Oleh sebab itu, ulama sangat menekankan makrifat bagi orang mukalaf agar tahu, bahwa Allah memiliki sifat-sifat kesempurnaan. Pun, agar tak terjerumuskan dalam pemikiran yang tak sepantasnya bagi Allah. Sebab Allah memiliki sifat mukhalafatun lil-hawadits (berbeda dengan makhluk-Nya).

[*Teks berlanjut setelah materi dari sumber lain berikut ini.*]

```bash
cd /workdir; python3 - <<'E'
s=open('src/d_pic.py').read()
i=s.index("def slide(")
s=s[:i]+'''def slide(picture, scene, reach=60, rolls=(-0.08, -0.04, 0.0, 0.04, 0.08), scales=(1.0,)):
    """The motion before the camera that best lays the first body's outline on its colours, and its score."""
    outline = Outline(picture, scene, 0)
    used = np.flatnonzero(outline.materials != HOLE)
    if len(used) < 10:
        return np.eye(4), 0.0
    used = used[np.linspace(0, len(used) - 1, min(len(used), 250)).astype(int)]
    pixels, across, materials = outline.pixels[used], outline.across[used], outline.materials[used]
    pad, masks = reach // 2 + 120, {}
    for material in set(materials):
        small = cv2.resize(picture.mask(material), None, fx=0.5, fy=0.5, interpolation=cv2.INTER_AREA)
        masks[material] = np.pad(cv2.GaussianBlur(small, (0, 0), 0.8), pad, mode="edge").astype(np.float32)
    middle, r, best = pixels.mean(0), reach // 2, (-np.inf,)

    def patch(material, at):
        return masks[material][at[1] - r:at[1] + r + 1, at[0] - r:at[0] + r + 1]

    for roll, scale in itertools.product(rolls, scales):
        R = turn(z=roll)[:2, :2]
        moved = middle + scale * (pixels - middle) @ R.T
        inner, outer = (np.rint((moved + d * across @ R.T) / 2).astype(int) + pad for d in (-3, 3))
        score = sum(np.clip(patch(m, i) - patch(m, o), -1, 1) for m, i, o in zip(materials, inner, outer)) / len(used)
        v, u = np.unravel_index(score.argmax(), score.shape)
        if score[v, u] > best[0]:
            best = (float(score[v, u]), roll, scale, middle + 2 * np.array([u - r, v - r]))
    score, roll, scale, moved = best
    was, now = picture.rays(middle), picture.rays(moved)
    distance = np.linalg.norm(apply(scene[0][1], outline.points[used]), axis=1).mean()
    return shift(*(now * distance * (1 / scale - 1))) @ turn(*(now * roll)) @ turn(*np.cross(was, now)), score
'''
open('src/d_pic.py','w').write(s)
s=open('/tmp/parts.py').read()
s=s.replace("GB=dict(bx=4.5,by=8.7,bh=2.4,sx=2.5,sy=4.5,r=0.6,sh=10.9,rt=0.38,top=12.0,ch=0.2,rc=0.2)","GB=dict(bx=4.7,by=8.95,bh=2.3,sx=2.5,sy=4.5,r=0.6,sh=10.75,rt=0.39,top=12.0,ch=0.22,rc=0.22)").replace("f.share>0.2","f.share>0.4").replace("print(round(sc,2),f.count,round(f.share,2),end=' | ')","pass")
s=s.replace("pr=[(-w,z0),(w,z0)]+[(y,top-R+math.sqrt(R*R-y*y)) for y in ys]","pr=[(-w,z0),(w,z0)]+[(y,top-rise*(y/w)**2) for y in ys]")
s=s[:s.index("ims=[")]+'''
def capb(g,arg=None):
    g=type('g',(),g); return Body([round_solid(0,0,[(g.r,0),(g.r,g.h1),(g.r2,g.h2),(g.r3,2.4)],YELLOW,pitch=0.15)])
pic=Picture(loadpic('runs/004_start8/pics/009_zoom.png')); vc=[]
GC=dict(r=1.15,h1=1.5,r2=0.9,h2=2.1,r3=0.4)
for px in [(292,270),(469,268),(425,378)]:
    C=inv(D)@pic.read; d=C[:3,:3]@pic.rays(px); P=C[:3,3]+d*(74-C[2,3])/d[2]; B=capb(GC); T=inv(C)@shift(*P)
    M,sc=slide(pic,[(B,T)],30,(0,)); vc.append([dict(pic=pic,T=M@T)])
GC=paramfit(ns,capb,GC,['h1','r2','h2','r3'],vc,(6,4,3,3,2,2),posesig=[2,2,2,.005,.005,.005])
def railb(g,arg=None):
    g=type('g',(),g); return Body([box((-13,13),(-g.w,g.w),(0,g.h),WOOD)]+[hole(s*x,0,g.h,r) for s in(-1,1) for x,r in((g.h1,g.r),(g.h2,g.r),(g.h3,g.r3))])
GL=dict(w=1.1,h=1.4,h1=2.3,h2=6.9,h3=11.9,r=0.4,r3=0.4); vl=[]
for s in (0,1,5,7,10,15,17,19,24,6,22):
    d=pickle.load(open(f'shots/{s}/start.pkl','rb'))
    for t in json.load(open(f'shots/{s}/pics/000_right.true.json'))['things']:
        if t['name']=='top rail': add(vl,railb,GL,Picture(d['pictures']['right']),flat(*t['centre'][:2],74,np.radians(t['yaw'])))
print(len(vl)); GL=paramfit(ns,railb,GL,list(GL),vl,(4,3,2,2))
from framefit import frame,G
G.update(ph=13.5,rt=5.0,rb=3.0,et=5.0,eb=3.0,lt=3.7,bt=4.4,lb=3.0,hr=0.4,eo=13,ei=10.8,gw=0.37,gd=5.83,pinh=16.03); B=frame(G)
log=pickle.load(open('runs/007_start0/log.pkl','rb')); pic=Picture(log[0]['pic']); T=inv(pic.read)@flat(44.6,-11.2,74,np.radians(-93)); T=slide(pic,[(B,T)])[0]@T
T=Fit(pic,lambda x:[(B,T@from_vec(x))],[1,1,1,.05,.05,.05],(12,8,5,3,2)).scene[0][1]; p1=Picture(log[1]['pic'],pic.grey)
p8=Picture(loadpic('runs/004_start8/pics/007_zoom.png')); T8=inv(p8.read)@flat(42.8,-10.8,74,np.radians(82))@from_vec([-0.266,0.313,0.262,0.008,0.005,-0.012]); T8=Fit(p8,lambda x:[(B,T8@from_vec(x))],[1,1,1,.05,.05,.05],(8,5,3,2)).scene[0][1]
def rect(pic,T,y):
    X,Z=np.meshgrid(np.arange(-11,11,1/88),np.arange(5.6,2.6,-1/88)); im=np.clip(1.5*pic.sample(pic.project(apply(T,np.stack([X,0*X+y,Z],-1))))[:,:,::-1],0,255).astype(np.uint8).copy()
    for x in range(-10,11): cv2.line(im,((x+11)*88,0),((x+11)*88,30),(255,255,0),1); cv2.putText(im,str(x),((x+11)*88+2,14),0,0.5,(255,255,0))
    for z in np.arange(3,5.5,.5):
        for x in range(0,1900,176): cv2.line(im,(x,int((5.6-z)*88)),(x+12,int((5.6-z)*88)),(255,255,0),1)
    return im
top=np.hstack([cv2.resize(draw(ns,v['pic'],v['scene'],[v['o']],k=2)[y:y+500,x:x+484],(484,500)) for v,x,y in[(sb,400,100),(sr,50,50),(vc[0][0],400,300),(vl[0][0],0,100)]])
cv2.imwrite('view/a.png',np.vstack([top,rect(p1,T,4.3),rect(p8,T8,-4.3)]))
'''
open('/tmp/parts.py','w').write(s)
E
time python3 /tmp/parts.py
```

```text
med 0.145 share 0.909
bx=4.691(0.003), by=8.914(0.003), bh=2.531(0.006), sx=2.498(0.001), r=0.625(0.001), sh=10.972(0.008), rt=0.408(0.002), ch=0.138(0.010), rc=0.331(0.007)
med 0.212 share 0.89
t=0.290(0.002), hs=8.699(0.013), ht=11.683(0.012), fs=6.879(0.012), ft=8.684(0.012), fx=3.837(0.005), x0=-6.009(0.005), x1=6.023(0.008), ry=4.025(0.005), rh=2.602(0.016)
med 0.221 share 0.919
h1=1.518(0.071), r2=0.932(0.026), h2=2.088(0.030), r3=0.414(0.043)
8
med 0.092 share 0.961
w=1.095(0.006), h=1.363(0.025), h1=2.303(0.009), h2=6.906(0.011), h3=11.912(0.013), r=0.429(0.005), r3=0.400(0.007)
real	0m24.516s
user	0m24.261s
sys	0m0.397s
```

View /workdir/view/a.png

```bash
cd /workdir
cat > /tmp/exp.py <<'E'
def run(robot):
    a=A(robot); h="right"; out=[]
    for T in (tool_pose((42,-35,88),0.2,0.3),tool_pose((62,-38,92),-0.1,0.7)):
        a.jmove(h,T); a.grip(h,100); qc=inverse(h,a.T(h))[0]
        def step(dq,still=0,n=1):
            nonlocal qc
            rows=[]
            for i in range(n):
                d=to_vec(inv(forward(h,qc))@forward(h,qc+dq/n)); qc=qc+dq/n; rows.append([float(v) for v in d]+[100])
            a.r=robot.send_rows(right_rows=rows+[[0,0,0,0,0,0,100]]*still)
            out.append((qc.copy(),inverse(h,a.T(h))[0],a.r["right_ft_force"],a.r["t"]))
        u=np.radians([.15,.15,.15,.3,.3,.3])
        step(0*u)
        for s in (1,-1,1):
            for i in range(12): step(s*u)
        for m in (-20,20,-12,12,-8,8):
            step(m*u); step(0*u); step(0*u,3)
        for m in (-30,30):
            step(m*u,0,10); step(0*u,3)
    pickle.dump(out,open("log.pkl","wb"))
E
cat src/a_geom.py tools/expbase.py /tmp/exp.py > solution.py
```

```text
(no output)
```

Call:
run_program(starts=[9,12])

Baca Juga: ‘Dosa’ Sama dengan ‘Kufur’?
Hadratussyekh KH. Ahmad Nawawi bin Abdul Jalil dalam kitab al-Ma’man minadh-Dhalalah (hal. 17) menuturkan:
فَبِمَا ذَكَرْنَا عَلِمْتَ أَنَّهُ لَا بُدَّ لِكُلِّ مُكَلَّفٍ أَنْ يَعْرِفَ اللّهَ تَعَالَى رَبَّهُ وَمَعْبُوْدَهُ قَبْلَ الشُرُوْعِ فِيْ العِبَادَةِ بِأَنْ يَعْرِفَ أَوَّلًا ذَاتَهُ تَعَالَى وَصِفَاتِهِ وَأَفْعَالَهُ كَأَنْ يَعْرِفَ بِأَنَّ ذَاتَهُ تَعَالَى قَدِيْمٌ بَاقٍ مُخَالِفٌ لِلْحَوَادِثِ قَائِمٌ بِنَفْسِهِ وَاحِدٌ لَيْسَ مَعَهُ ثَانٍ وَأَنْ يَعْرِفَ صِفَاتِهِ الوَاجِبَةَ لَهُ تَعَالَى وَالْمُسْتَحِيْلَةَ وَاْلجَائِزَةَ كَأَنْ يَعْرِفَ بِأَنَّهُ يَجِبُ لَهُ تَعَالَى الوُجُوْدُ وَأَنَّ وُجُوْدَهُ قَدِيْمٌ بَاقٍ لَيْسَ لَهُ مِثْلٌ فَلَيْسَ كَوُجُوْدِ غَيْرِهِ تَعَالَى وَأَنْ يَعْرِفَ بِأَنَّ كُلَّ فِعْلٍ مِنْ الأَفْعَالِ بِخَلْقِ اللّهِ تَعَالَى وَاِرَادَتِهِ وَمَشِيْئَتِهِ ثُمَّ بَعْدَ ذَلِكَ لَا بُدَّ مِنْ مَعْرِفَةِ مَا تَصِحُّ بِهِ عِبَادَتُهُ وَمَا تُقْبَلُ بِهِ
“Dengan apa yang telah kami sebutkan, kamu tahu bahwa kewajiban orang mukalaf adalah mengetahui Tuhan yang ia sembah, sebelum mempelajari syariat. Jadi, kewajiban pertama adalah mengetahui zat, sfat, dan af’al Allah, seperti mengetahui bahwa Zat Allah Qadim, Baqa, berbeda dengan makhluk-Nya, berdiri sendiri, serta esa; tak ada satu pun yang menyekutuinya. Juga wajib juga bagi orang mukalaf untuk mengetahui sifat wajib, mustahil, dan jaiz bagi Allah, seperti mengetahui bahwa Allah wajib bersifat wujud, dan bahwa wujud Allah itu Qadim, Baqa, dan tak ada yang menyamai-Nya. Pun, wajib mengetahui bahwa af’al-Nya tak lepas dari penciptaan dan kehendak-Nya. Kemudian, barulah setelah itu mempelajari sesuatu yang dengannya ibadah bisa sah dan diterima.”